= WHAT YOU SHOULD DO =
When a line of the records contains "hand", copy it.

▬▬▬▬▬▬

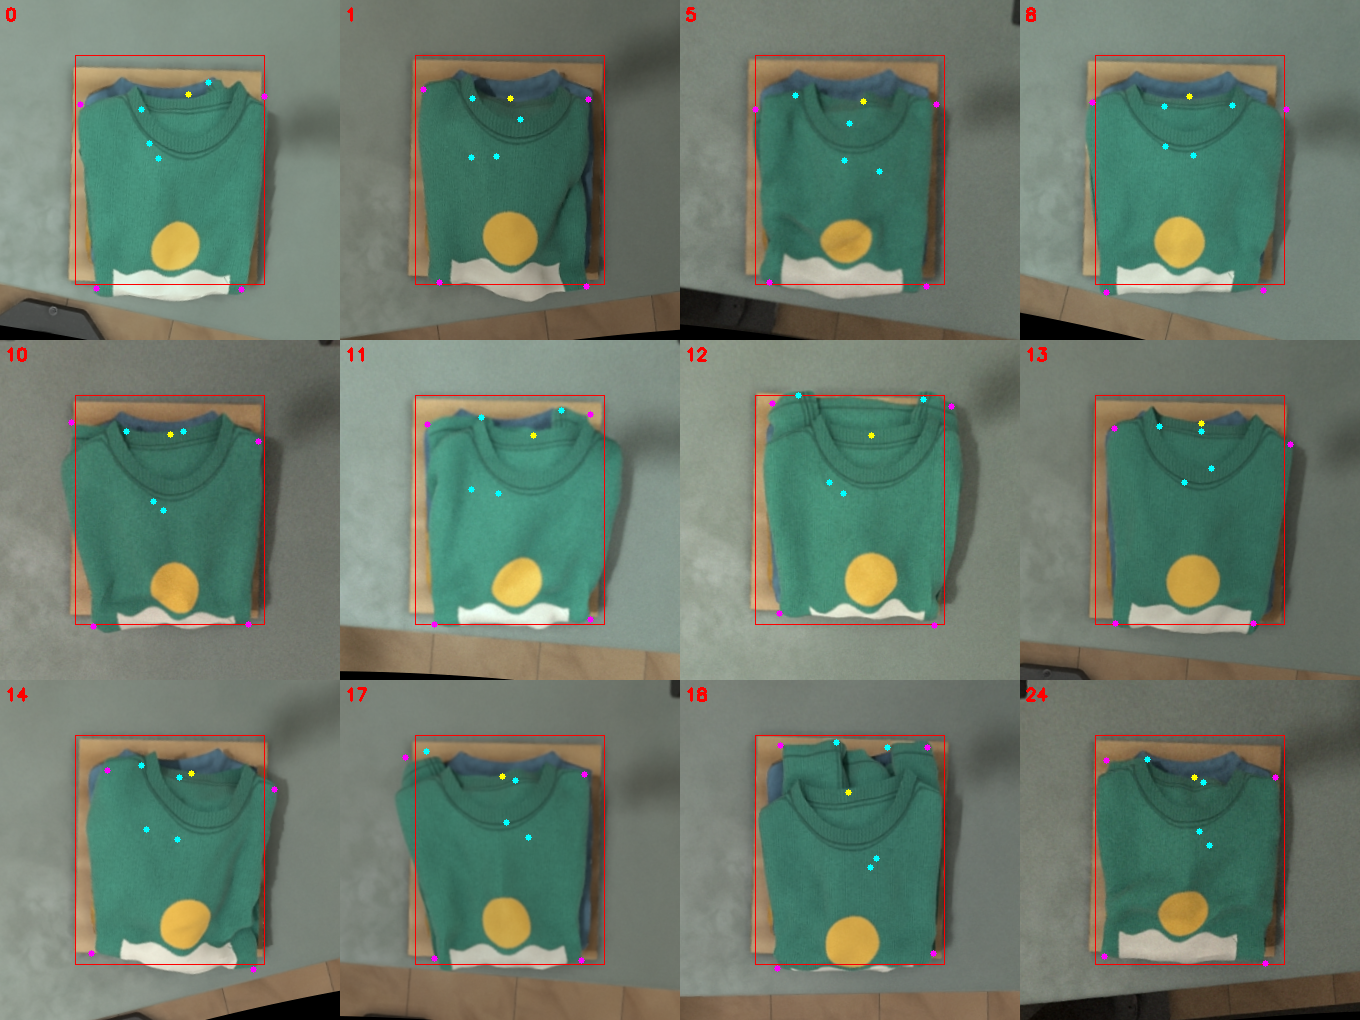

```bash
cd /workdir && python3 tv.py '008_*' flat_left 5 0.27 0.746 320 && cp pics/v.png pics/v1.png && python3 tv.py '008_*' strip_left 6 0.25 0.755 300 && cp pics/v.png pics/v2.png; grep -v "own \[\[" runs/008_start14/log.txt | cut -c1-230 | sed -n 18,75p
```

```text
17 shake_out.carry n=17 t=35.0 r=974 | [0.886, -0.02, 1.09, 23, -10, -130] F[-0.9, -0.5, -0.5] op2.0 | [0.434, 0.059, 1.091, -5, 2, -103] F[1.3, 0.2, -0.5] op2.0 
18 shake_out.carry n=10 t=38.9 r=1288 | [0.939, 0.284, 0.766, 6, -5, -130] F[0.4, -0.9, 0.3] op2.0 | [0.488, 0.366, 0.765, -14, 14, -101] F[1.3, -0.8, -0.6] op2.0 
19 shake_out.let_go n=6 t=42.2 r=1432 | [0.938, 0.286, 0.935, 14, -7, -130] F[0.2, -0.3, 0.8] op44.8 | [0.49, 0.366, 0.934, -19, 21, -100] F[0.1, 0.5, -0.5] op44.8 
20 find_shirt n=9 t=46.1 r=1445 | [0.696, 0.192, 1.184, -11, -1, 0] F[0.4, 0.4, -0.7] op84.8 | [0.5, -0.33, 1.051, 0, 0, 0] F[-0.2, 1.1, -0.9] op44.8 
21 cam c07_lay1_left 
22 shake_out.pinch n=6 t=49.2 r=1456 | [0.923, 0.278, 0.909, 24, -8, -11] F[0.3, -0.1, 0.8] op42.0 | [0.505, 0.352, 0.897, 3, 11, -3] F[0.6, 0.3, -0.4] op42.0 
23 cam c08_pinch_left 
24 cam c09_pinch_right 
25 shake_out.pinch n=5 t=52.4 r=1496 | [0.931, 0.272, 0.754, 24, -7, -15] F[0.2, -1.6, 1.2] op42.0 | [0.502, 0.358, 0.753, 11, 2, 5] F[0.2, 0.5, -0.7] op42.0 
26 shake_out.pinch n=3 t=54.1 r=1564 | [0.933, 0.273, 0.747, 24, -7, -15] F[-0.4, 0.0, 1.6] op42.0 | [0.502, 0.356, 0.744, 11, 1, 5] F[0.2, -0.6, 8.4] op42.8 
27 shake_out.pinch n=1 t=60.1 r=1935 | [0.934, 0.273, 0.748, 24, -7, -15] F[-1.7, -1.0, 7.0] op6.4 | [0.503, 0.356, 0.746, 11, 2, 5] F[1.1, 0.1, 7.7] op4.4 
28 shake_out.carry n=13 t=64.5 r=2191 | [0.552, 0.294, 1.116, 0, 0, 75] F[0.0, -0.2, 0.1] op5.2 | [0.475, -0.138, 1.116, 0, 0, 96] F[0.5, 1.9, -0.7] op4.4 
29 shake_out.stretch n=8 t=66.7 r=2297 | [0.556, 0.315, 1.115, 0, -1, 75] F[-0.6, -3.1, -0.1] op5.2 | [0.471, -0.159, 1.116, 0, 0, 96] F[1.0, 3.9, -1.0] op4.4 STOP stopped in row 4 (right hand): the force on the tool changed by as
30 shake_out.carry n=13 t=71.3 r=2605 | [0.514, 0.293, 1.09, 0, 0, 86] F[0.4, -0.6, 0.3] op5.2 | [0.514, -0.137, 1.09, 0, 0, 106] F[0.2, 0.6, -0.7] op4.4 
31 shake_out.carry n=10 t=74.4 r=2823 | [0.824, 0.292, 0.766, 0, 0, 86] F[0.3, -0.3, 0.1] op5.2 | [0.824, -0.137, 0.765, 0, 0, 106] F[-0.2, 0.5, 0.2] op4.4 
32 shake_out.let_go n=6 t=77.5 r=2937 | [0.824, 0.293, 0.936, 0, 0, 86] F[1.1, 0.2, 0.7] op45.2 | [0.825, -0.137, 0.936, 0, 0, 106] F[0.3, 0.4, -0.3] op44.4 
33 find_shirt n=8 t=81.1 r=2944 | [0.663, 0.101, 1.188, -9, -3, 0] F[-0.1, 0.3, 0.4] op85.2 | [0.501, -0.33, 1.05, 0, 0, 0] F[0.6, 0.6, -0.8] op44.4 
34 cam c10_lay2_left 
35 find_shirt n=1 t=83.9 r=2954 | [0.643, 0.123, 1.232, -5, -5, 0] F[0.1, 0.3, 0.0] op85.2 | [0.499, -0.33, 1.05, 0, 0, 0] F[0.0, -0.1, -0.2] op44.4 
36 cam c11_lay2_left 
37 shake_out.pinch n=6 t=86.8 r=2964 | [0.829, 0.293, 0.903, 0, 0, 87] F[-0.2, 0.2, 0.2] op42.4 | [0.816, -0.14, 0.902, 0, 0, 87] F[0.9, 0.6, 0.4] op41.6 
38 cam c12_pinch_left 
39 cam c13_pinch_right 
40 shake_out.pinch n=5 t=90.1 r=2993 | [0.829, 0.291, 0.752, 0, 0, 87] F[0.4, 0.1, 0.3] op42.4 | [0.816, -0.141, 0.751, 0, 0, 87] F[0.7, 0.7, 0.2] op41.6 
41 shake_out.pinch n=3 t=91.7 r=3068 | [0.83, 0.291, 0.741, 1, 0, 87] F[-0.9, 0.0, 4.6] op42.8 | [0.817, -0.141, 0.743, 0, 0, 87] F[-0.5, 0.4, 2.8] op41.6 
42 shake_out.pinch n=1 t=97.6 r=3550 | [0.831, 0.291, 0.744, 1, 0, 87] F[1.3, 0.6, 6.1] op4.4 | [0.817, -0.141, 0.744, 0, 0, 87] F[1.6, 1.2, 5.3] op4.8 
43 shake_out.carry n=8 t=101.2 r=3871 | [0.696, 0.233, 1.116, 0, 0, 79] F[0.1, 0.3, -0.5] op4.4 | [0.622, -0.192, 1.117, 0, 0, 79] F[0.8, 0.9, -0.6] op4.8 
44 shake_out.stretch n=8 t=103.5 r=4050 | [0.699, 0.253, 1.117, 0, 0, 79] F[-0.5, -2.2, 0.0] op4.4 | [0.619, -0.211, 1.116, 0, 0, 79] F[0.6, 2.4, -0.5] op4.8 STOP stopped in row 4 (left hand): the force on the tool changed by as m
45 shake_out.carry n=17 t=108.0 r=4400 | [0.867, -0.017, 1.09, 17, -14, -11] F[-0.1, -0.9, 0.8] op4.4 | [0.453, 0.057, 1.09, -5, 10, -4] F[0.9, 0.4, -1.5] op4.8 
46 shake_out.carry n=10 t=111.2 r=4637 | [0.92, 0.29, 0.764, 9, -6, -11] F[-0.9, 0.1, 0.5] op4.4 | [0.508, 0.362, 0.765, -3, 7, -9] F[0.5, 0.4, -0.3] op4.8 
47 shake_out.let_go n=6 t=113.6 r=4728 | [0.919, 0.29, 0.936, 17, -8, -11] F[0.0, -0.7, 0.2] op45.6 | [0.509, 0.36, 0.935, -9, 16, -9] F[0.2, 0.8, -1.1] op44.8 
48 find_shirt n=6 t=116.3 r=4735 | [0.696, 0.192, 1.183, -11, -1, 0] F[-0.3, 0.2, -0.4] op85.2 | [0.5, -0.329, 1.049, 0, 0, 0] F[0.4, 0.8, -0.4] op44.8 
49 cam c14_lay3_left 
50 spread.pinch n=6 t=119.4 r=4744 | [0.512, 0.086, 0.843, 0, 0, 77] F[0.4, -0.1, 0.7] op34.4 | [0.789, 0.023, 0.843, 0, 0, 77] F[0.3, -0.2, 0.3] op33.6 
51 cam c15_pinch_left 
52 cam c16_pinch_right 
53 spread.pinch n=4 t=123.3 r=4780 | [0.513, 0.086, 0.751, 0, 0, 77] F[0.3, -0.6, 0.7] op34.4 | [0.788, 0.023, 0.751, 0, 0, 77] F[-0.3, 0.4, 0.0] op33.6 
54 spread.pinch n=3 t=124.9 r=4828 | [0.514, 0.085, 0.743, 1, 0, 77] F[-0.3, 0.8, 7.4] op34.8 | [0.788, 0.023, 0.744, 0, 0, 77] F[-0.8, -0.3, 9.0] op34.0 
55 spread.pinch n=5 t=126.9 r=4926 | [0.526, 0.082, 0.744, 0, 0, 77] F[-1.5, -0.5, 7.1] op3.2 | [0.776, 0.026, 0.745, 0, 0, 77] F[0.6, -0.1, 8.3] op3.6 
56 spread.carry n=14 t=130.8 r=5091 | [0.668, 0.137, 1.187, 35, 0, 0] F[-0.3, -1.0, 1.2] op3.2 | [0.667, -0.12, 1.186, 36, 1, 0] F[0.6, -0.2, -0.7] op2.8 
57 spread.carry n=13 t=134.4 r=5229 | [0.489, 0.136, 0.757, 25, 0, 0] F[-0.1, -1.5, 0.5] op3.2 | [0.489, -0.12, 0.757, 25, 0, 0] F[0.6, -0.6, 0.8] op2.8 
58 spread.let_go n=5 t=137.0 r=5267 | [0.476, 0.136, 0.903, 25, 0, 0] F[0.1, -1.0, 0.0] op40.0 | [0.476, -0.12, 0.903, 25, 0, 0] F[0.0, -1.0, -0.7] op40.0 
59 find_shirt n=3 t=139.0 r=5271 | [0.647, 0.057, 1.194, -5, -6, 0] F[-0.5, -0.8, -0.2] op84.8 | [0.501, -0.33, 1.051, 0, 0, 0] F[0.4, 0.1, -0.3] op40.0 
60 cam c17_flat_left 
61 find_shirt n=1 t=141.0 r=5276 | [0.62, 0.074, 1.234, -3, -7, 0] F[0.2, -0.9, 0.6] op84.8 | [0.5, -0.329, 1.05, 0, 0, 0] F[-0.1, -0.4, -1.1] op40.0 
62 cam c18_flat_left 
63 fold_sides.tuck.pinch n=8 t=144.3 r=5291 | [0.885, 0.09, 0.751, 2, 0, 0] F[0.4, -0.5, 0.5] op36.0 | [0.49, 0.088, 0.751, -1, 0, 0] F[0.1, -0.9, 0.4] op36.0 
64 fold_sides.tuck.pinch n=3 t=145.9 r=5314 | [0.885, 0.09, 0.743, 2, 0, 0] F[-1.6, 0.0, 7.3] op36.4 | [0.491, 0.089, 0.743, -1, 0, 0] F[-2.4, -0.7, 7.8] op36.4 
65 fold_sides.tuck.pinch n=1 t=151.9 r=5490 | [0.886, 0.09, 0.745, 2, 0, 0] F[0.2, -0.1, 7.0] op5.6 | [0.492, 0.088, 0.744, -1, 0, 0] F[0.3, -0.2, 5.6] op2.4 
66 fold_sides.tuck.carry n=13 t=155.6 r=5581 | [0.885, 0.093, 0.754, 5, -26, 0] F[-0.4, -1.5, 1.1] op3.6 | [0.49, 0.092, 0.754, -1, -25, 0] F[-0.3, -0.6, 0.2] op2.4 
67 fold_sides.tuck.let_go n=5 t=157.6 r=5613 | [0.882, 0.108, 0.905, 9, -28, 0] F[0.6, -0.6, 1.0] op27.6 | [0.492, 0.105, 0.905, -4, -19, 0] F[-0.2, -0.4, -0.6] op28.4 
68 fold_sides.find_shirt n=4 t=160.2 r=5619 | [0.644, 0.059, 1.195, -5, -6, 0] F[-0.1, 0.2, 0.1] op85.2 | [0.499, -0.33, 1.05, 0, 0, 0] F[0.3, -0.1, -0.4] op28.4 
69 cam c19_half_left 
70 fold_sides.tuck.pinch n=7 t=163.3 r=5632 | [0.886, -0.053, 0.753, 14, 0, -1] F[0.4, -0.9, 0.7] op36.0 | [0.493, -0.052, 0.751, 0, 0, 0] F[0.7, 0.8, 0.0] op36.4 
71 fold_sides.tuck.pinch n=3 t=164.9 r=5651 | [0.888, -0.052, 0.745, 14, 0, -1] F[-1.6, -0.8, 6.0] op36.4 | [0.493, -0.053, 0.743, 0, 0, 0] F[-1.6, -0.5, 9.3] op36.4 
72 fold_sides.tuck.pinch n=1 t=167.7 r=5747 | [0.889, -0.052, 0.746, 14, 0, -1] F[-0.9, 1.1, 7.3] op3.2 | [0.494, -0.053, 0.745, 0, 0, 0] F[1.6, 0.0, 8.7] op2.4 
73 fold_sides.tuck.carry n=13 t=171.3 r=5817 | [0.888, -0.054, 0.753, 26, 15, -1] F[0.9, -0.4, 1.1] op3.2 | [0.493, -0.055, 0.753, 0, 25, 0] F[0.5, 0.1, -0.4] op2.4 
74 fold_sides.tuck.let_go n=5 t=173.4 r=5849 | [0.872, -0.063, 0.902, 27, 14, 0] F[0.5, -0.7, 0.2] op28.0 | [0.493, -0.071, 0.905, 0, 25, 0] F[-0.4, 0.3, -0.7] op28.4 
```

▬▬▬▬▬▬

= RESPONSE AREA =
29 shake_out.stretch n=8 t=66.7 r=2297 | [0.556, 0.315, 1.115, 0, -1, 75] F[-0.6, -3.1, -0.1] op5.2 | [0.471, -0.159, 1.116, 0, 0, 96] F[1.0, 3.9, -1.0] op4.4 STOP stopped in row 4 (right hand): the force on the tool changed by as
44 shake_out.stretch n=8 t=103.5 r=4050 | [0.699, 0.253, 1.117, 0, 0, 79] F[-0.5, -2.2, 0.0] op4.4 | [0.619, -0.211, 1.116, 0, 0, 79] F[0.6, 2.4, -0.5] op4.8 STOP stopped in row 4 (left hand): the force on the tool changed by as m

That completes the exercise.